Control box 46 of FIG. 1 is connected to each of the before mentioned, solenoid actuated valves and to a suitable source of electrical current S. The control box includes circuitry for accomplishing the manipulation of the valves in a sequence of events necessary for establishing the flow of air and plastic material through the pipe according to the invention.

In FIG. 2, an appropriate quantity of powdered plastic 47, hereinafter called synthetic, resin material, or a "pile" or a "charge", lies dormant within the powder chamber of the housing 36. Spider 48 supports a cone 50 axially within the main housing. Charge door 51 admits a charge 47 into the powder chamber. In order to assure a uniform coating, the charge is slightly greater in weight as compared to the actual amount of plastic required to coat the pipe.

One example of the circuitry 46, disclosed in FIG. 1, is shown in greater detail in FIGS. 2 and 4. As seen in FIG. 2, the circuitry includes current legs 52 and 53 which provide current flow to the solenoids 32 and 38 through the switch means seen at "S" and 55. According to FIG. 2, closure of the main switch at S energizes legs 52 and 53. Closure of switch 55 simultaneously opens valves 31 and 37 which establishes a mass flow through the pipe 18 and moves the charge 47 towards the pipe inlet with the charge becoming a moving pocket of powdered plastic as seen at 147 in FIG. 4. The flow of air continues uninterrupted through the pipe such that the pocket is pushed through the pipe interior under a positive pressure gradient. The moving pocket is shorter in length than the pipe. The flow of air through the heated, spinning pipe is continued until sufficient time has elapsed for the fused particles to somewhat cool and become a continuous, self-supporting plastic film which adheres to the interior wall of the pipe.

The switch 55 is next opened, another charge placed into the chamber, another prepared pipe substituted for the processed one at 16, and the before mentioned sequence of events are then repeated while the last processed pipe is transferred into the soaking oven for post-treatment as required.

As seen in FIGS. 2 and 5, a pipe 18 can be suitably coated in the above described manner without the use of the primary blow air at 45; however, in such an instance, there must be a sufficient volume presented by the interior of the pocket-forming apparatus between the valve 37 and the pipe inlet 18 for the mass flow to properly accelerate before the pocket reaches the pipe inlet.
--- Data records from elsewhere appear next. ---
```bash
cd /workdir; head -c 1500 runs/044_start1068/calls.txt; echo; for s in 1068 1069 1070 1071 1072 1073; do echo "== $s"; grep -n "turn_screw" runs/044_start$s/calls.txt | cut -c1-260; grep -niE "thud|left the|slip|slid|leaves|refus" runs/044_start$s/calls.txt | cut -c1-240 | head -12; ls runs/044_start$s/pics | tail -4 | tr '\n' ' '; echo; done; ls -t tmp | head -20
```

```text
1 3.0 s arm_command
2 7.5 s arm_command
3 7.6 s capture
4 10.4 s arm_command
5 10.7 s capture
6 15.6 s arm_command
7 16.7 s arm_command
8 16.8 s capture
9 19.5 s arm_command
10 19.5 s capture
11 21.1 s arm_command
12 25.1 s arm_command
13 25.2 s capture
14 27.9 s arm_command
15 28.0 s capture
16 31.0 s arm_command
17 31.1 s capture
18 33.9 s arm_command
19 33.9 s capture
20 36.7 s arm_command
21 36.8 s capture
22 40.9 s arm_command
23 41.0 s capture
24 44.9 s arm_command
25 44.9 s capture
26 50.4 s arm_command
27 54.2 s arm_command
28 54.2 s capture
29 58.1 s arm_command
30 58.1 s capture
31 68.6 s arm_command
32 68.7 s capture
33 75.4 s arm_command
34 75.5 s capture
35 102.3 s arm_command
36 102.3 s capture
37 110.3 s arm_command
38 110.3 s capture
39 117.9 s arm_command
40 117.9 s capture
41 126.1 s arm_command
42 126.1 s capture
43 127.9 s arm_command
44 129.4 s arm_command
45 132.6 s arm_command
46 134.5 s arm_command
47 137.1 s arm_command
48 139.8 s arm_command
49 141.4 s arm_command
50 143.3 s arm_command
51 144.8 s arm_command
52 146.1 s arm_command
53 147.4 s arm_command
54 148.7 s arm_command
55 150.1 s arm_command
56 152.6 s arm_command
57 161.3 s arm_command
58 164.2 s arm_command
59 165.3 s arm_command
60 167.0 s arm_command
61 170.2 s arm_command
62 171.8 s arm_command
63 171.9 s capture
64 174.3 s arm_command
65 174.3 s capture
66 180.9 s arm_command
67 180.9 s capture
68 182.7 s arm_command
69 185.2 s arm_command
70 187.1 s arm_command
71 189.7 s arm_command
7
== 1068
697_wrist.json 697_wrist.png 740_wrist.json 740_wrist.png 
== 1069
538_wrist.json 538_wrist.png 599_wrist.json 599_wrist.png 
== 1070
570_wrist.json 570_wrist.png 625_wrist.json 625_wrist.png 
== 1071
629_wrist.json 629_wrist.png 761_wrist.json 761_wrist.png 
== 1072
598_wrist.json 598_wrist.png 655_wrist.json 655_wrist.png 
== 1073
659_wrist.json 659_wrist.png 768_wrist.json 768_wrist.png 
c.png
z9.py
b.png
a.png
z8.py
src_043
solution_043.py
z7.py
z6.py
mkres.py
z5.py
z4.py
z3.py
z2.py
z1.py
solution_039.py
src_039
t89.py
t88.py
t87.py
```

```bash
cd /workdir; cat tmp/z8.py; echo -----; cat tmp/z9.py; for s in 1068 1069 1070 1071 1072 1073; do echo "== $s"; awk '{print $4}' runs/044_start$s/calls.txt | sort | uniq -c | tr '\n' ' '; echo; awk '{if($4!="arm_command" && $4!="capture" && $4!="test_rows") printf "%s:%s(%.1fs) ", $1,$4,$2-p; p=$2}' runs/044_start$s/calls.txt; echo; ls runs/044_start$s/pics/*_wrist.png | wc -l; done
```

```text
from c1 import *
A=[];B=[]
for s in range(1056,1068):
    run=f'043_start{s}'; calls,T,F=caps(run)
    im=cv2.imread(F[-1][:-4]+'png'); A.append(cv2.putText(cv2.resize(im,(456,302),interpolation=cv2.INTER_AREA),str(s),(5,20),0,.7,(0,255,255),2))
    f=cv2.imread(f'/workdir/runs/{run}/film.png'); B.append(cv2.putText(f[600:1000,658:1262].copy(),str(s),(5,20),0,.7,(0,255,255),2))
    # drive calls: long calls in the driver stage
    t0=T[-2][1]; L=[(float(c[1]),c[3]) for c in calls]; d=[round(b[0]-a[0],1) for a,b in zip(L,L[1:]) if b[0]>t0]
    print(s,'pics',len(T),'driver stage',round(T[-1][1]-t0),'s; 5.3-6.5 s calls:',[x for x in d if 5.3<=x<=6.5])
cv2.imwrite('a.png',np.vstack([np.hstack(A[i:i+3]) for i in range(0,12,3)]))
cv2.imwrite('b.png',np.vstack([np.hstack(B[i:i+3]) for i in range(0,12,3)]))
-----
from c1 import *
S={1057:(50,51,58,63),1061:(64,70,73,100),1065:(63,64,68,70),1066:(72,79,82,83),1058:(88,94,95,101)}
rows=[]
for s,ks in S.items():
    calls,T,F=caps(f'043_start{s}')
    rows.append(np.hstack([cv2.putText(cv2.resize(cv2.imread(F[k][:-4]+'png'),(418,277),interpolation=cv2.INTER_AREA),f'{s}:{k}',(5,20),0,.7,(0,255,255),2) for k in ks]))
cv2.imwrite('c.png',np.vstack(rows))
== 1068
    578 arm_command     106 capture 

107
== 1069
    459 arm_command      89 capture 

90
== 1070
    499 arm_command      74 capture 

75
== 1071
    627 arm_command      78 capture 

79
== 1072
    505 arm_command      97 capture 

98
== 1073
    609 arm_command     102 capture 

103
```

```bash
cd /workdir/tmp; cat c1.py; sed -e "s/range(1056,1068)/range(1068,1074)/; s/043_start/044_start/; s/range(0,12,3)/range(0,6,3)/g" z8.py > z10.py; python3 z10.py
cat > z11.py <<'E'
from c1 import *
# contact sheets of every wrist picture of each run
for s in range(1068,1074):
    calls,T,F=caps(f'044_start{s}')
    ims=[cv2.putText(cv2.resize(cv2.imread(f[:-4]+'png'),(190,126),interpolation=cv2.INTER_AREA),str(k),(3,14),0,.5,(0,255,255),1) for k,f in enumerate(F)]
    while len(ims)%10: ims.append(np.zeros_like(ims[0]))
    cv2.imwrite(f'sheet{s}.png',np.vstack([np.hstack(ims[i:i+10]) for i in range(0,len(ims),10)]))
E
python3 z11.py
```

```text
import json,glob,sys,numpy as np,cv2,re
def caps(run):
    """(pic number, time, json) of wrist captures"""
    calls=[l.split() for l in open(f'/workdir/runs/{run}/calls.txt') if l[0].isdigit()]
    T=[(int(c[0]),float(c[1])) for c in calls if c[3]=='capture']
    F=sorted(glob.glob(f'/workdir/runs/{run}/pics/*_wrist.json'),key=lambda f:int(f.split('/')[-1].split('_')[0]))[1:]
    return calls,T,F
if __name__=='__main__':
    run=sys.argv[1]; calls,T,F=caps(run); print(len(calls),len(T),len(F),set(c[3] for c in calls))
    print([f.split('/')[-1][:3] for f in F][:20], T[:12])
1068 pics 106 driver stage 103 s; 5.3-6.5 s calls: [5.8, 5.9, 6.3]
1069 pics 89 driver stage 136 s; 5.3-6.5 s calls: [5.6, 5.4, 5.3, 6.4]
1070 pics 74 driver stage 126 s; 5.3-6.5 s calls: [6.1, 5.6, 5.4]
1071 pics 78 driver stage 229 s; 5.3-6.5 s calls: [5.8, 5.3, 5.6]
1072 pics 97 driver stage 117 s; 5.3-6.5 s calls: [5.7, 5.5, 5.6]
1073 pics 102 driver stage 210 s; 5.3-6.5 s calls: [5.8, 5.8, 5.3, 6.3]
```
This is achieved by eliminating the primary blow air as seen in FIG. 2, or by eliminating current flow to the solenoids 40 and 42 of the primary blow air valves so that the injection apparatus at 45 becomes dormant except for the turbulence caused by the outer marginal end portion thereof which is located within the chamber 29.

In FIGS. 2 and 3, the annulus 56 formed between the cone and pocket-forming housing forces the air to flow in a pattern which enhances the charge of plastic at 47 to assume the form of a moving, concentrated pocket of material as it flows towards the adapter.

Looking in greater detail now to the embodiment of FIG. 4, it will be noted that conductors 58 and 59 are connected to the illustrated source of current "S". Contact 60, when manually closed, energizes a first time delay device 62 which closes contacts 63 thereof for a finite time interval equal to one cycle of operation. Closure of the contacts of TD1 energizes the solenoid 42 which moves the normally closed valve 41 to the open position, and simultaneously energizes the solenoid 64 of TD2. Closure of contacts 66 of TD2 is momentarily delayed for a time interval of less than one second in order for flow through 45 and into the heated, rotating pipe to reach equilibrium. Closure of contacts 66 energizes the solenoid of TD3, thereby closing the contacts 67 which remain closed until the TD3 solenoid is de-energized and thereafter times out.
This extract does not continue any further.